I’ll always pick this room over the Soulary Deposit.
Vault
I’m honestly not super sure what you get from the vault, it just seems to be pretty much anything from Prismium, Soulary, Weapons, Curses, etc. and it seems to improve the overall chance of enemies dropping anything when killed.
I’ll go here if there’s nothing in particular I’m looking for as it just seems to be a decent floor all around.
Equipment Storage
Guaranteed to have a Cairn (containing a weapon) as a floor reward, still has the chance to have additional Cairns spawn at the same time.
I’ll mainly only go to this floor if I’ve gotten super unlucky and don’t have any additional weapons yet, or if you get the Curse that heals you when you open a Cairn. I may also go here if I just want some different weapons than the ones I have.
Vitam-Mana Department
Guaranteed to have either a Max HP Increase item or a Max Mana Increase item as a floor reward. Also seems to increase the chance that enemies will drop Animas on death.
I’ll go here pretty often until I have 100+ max HP or even more if I’m using 2 spells for the max mana.
Curse-Reroll Department
Guaranteed to either have a Curse Reroll or Curse Penalty Negation as a floor reward. Also seems to slightly improve enemy drop rates.
Pretty low on my priorities list, I’ll usually pick most other floors first unless I really want some Curse Penalty Negation because I’ve been getting a lot of curses that run.
Hazardous Floor
Seems like there’s usually 2+ Arenas on this floor and otherwise seems random reward-wise. Also seems to improve enemy drop rates.
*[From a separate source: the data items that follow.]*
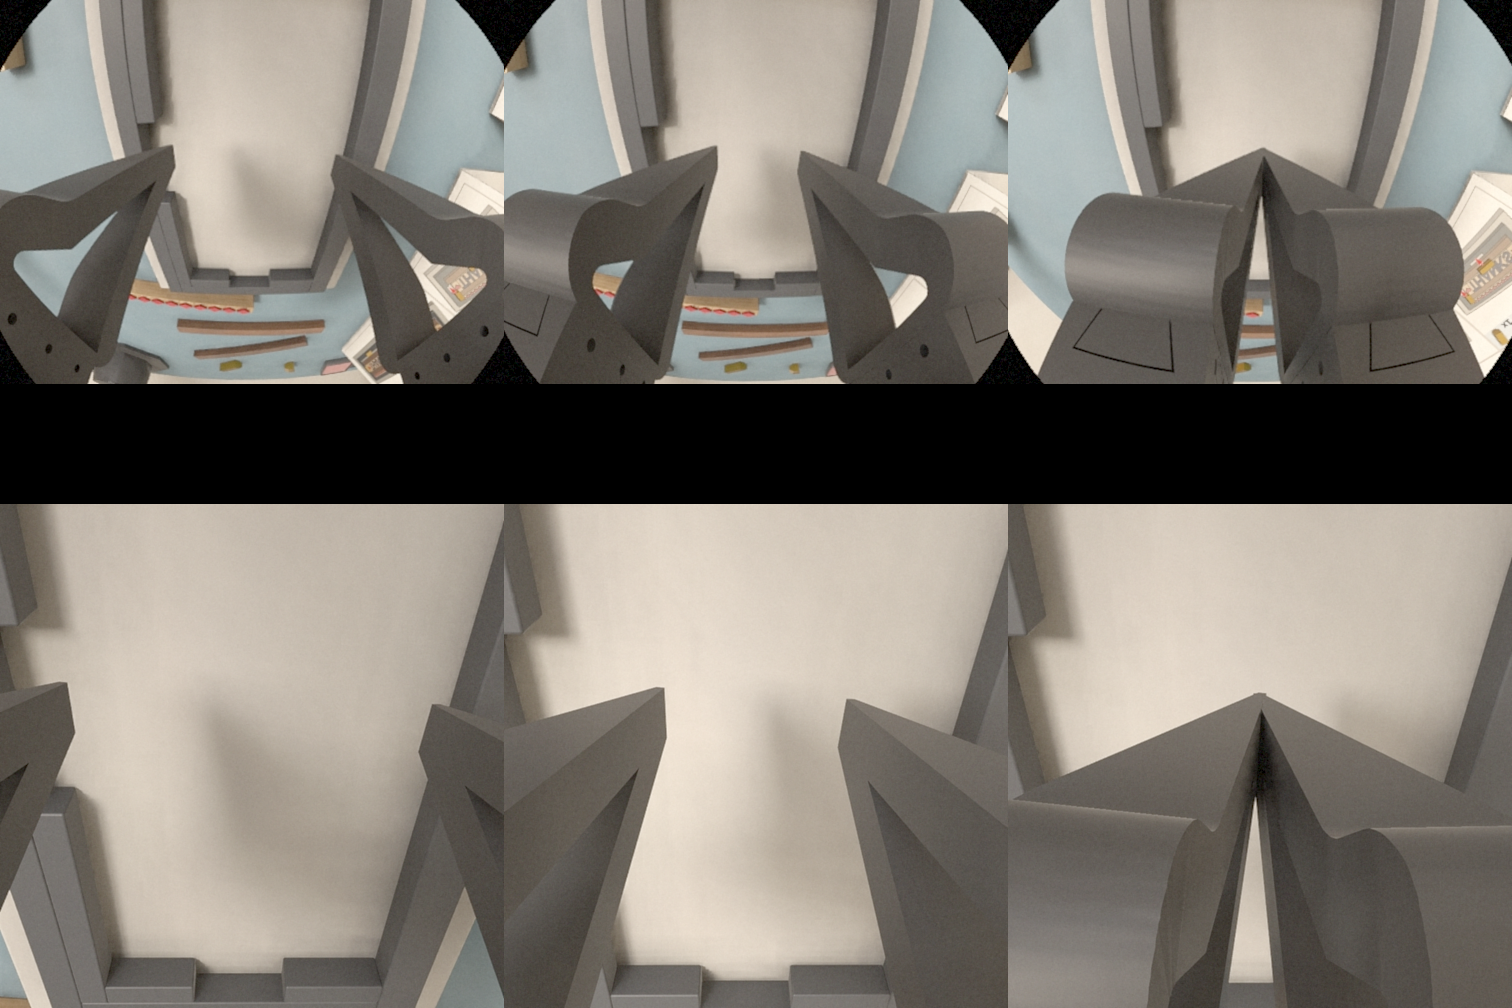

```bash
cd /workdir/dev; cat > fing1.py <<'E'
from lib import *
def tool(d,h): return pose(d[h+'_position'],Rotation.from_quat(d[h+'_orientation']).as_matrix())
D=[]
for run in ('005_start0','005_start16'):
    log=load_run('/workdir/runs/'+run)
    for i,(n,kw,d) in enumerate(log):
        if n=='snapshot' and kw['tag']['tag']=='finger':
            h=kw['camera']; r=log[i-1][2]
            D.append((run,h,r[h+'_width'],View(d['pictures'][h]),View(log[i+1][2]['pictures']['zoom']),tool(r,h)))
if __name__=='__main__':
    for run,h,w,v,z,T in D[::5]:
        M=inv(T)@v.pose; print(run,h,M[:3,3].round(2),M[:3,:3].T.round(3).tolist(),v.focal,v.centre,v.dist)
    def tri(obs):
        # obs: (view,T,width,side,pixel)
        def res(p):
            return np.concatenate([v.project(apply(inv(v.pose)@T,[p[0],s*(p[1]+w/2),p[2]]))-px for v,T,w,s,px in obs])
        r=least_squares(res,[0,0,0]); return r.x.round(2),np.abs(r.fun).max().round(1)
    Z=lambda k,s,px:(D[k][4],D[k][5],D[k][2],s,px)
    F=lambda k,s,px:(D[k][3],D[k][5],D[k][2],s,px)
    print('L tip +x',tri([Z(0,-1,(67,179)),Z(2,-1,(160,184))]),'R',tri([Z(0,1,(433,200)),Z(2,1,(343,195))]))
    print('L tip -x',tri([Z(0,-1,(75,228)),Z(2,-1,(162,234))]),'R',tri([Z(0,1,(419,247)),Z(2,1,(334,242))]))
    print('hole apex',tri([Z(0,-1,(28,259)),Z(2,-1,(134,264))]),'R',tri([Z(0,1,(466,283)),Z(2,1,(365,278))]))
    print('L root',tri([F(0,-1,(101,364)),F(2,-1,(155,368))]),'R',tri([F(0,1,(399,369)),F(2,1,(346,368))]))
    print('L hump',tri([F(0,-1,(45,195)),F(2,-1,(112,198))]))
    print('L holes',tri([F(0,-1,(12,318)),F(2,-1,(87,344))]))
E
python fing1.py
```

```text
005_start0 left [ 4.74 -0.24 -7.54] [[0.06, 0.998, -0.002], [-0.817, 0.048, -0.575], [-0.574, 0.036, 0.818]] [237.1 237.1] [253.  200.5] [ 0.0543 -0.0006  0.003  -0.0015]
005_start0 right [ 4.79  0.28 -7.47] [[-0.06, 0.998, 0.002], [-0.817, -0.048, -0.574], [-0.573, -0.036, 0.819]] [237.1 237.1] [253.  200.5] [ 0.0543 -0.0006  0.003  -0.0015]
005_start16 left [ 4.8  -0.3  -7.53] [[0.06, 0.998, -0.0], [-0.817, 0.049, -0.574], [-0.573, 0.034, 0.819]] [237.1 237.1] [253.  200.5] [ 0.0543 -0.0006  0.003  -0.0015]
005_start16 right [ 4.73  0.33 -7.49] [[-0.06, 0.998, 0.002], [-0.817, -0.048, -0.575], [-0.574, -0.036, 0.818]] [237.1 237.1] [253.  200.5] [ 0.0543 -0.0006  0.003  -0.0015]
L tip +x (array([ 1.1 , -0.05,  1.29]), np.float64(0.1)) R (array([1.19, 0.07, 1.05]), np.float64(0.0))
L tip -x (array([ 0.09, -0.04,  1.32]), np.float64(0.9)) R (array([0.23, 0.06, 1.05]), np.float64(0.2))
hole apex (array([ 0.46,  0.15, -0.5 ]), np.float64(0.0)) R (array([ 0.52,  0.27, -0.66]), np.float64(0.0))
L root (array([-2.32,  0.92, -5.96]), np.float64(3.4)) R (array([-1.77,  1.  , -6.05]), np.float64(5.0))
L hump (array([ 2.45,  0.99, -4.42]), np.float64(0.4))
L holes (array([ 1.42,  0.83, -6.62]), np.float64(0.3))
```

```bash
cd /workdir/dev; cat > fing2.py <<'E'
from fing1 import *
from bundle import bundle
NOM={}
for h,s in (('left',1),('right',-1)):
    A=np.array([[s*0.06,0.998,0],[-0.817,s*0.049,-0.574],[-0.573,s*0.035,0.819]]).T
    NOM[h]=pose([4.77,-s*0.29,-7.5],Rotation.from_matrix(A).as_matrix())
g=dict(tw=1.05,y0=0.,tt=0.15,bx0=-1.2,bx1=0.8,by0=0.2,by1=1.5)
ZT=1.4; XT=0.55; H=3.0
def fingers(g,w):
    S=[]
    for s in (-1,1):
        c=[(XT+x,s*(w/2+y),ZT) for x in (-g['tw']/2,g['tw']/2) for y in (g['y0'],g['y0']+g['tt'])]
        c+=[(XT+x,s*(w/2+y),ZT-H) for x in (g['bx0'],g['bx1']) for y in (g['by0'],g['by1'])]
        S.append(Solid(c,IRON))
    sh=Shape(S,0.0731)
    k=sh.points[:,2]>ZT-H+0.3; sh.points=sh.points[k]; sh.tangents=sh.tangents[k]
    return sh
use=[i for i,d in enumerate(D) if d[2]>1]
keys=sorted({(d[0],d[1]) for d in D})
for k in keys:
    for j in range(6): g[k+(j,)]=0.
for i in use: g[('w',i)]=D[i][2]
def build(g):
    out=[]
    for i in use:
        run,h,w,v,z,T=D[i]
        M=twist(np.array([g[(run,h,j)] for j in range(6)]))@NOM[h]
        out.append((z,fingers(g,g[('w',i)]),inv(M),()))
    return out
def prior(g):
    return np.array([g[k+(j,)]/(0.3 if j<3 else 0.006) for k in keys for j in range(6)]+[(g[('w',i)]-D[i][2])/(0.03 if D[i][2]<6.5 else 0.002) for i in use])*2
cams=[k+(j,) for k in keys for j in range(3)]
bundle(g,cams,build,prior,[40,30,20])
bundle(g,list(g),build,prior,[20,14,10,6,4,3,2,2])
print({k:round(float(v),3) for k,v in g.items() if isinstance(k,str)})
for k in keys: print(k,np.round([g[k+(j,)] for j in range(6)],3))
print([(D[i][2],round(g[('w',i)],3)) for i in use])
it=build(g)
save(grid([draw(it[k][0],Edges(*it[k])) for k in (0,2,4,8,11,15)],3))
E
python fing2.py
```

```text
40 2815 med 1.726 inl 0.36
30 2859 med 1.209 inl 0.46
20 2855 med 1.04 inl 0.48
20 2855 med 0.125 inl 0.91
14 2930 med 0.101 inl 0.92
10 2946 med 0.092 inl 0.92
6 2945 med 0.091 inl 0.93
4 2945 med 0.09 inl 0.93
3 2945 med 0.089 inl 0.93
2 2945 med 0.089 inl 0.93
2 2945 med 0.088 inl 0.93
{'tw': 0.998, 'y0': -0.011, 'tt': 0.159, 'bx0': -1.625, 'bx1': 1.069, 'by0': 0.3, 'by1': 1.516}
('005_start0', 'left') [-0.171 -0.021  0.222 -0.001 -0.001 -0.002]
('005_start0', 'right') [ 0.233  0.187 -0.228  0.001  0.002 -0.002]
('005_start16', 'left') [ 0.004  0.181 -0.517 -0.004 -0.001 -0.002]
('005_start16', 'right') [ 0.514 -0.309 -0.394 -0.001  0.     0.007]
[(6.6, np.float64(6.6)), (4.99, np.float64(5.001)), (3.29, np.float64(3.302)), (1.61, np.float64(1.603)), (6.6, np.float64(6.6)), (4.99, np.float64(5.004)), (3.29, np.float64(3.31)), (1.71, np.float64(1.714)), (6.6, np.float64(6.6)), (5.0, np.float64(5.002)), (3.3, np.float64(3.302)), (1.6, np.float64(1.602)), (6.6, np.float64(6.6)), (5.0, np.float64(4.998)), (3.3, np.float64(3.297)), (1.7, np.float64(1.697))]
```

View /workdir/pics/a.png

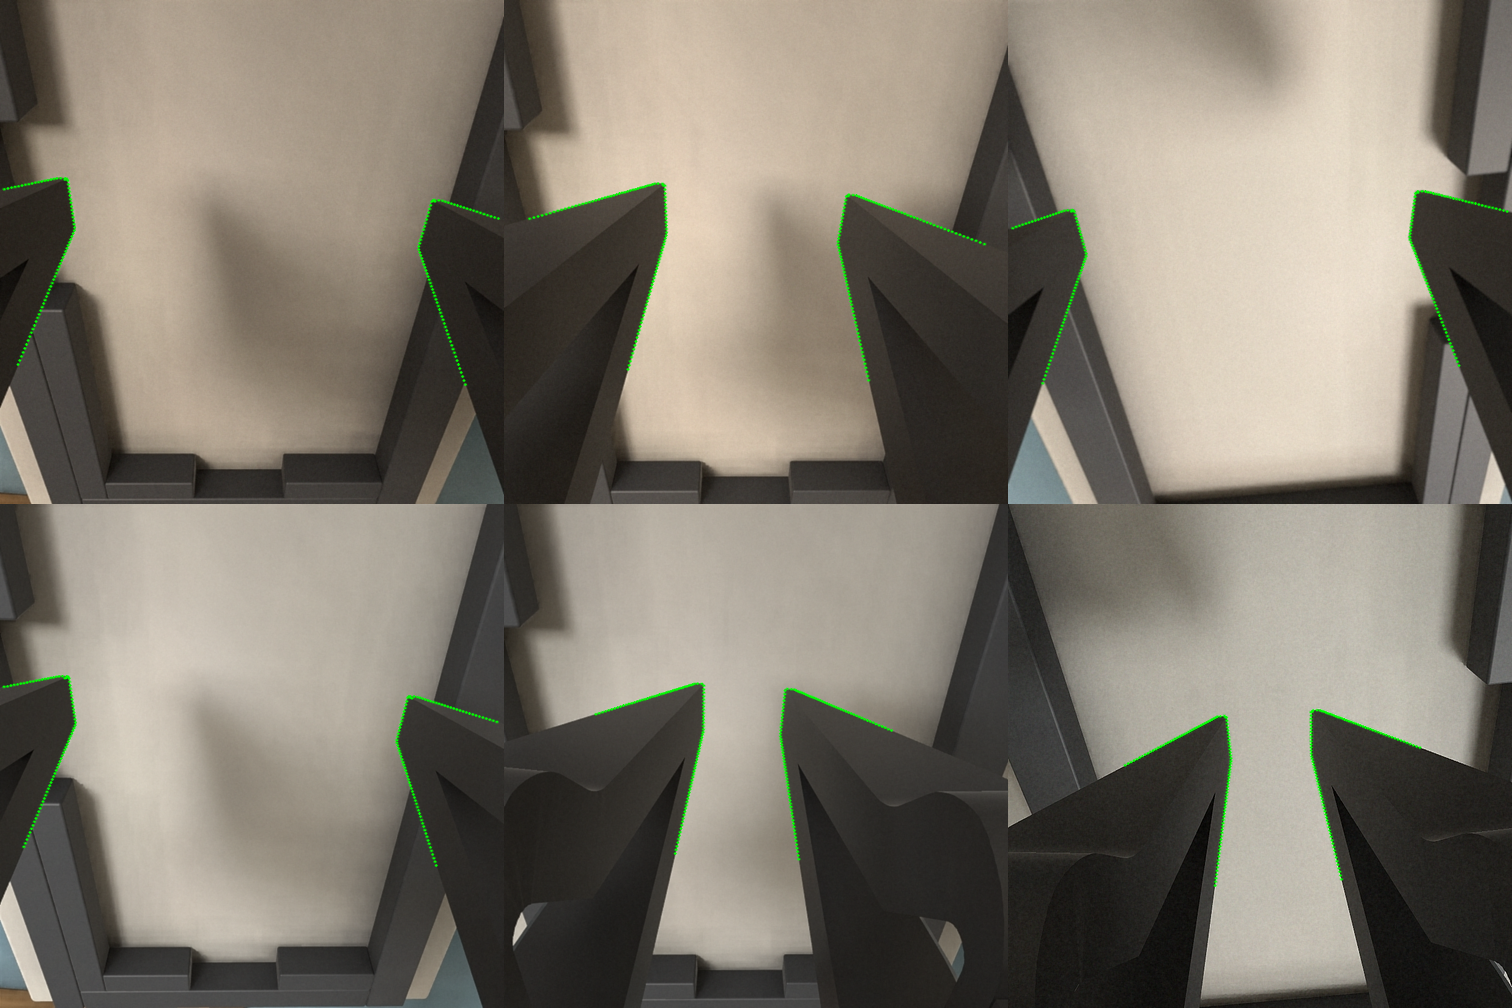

I see this floor as more of a wild card. Both the drop rate increase and having more enemies means I’ll usually end up finding at least 1 Animas or more on this floor, and the amount of Soulary you get is pretty good too. Choose based on personal preference and what other floor choices exist.
HR Office – T. O’Shah
Guaranteed to have at least 1 choice between 3+ curses as a floor reward.
Curses are always nice to get as they’re just passive buffs, so the more you get the stronger you are overall. Pretty high on my priorities list, only ones I’ll usually pick before this are the Control Room, Prismium Deposit, and Thanager’s Offices.
Thanager’s Office
Mini-Boss floor. Will always have the Mini-Boss named on the floor, may or may not have other enemies / Arenas. Beating the Thanager will always give you Soulary and the option to choose a Curse. Has the potential to have additional Curse choices on the same floor. Each Department only has 1 Thanager (except the last one currently) and only 1 Thanager’s Office will spawn at most each Department.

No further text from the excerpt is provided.